Mesulame Rakuro

Personal information
- Born: 15 May 1932 Nailaga, Colony of Fiji, British Empire
- Died: 13 June 1969 (aged 37) Drasa Training Farm, Fiji

Sport
- Sport: Athletics
- Events: Discus throw, shot put

Medal record
South Pacific Games
| Gold medal – first place | 1963 Suva | Discus |
| Gold medal – first place | 1963 Suva | Shot put |
| Gold medal – first place | 1966 Nouméa | Discus |

= Mesulame Rakuro =

Fijian athlete (1932–1969)

Mesulame Rakuro (12 May 1932 – 13 June 1969) was a Fijian athlete specialising in the discus throw and shot put.

==Biography==
Born in Nailaga, Ba Province, Rakuro was a teacher. He competed in both the discus (in which he finished eighth) and 4 x 110 yards relay at the 1954 British Empire and Commonwealth Games, before being selected to represent Fiji at the 1956 Summer Olympics, the first time the country had participated in the Olympics. He qualified for the final round, in which he finished fifteenth. He subsequently represented Fiji at the Independence Games in Malaya the following year, and was again selected for the British Empire and Commonwealth Games of 1958, where he finished fifth. Following the games, he competed in a Commonwealth versus Great Britain athletics meet in London in August 1958, where he set a Fijian discus record of 51.84m, The record stood for 61 years until being broken by Mustafa Fall in 2019.

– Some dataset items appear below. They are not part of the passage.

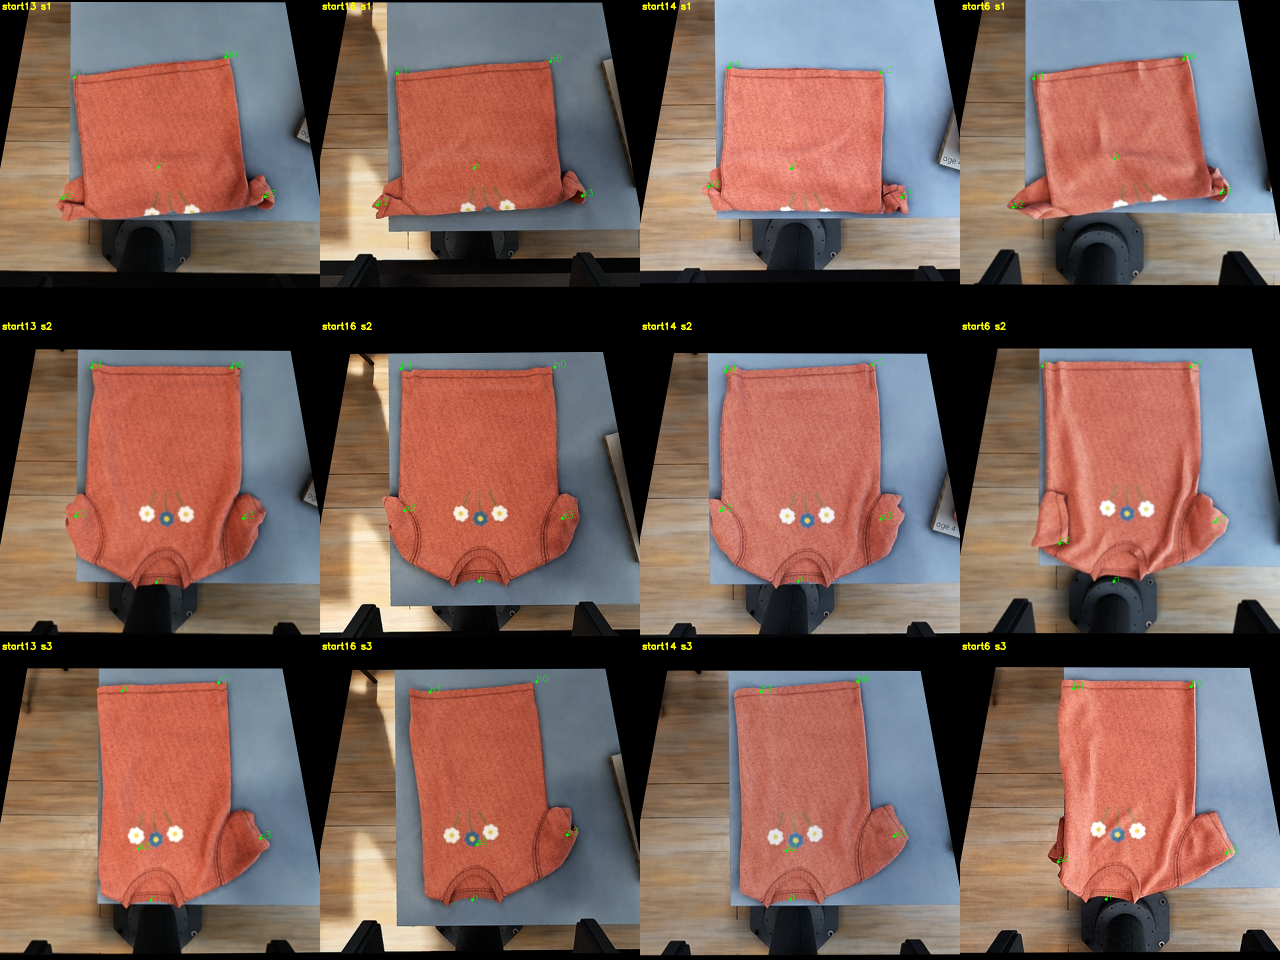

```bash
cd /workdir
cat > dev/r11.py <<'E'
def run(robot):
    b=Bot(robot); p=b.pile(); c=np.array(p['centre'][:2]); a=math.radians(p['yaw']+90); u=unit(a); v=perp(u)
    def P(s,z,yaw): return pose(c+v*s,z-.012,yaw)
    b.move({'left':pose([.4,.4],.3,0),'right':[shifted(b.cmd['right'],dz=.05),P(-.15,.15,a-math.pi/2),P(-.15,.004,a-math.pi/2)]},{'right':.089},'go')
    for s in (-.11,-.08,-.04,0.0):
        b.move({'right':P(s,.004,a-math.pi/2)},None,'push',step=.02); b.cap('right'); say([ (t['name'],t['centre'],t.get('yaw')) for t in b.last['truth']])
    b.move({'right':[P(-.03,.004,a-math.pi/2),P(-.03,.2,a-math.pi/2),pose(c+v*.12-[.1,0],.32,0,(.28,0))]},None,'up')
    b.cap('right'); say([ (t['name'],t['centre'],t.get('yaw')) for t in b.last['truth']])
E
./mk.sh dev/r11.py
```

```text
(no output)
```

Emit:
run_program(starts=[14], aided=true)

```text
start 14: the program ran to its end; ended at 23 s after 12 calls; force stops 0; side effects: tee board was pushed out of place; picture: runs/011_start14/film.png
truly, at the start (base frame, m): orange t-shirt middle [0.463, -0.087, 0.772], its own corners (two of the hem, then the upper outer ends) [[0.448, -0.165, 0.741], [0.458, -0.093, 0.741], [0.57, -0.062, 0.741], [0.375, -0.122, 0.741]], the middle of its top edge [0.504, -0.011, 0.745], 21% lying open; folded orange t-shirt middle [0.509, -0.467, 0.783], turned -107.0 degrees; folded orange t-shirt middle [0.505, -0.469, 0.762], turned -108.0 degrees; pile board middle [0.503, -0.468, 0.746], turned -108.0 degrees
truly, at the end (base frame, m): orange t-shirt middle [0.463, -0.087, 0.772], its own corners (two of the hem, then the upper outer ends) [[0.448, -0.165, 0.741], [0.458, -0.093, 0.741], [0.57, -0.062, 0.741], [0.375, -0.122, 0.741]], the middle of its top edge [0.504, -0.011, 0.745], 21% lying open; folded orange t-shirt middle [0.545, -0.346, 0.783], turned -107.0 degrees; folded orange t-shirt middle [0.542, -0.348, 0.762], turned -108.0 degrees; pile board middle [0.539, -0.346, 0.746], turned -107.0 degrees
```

Rakuro competed in the 1960 Summer Olympics, but failed to progress beyond the qualifying round. However, he went on to win gold in both the discus and shot put in the 1963 South Pacific Games. He retained his gold in the discus in the 1966 edition.

Rakuro was Fiji's first Olympic flag bearer. He carried the flag of Fiji in the opening ceremonies of both the 1956 and 1960 Summer Games.

Rakuro died at his home in the Drasa Training Farm in June 1969. He was inducted into the Fiji Sports Hall of Fame in 1991.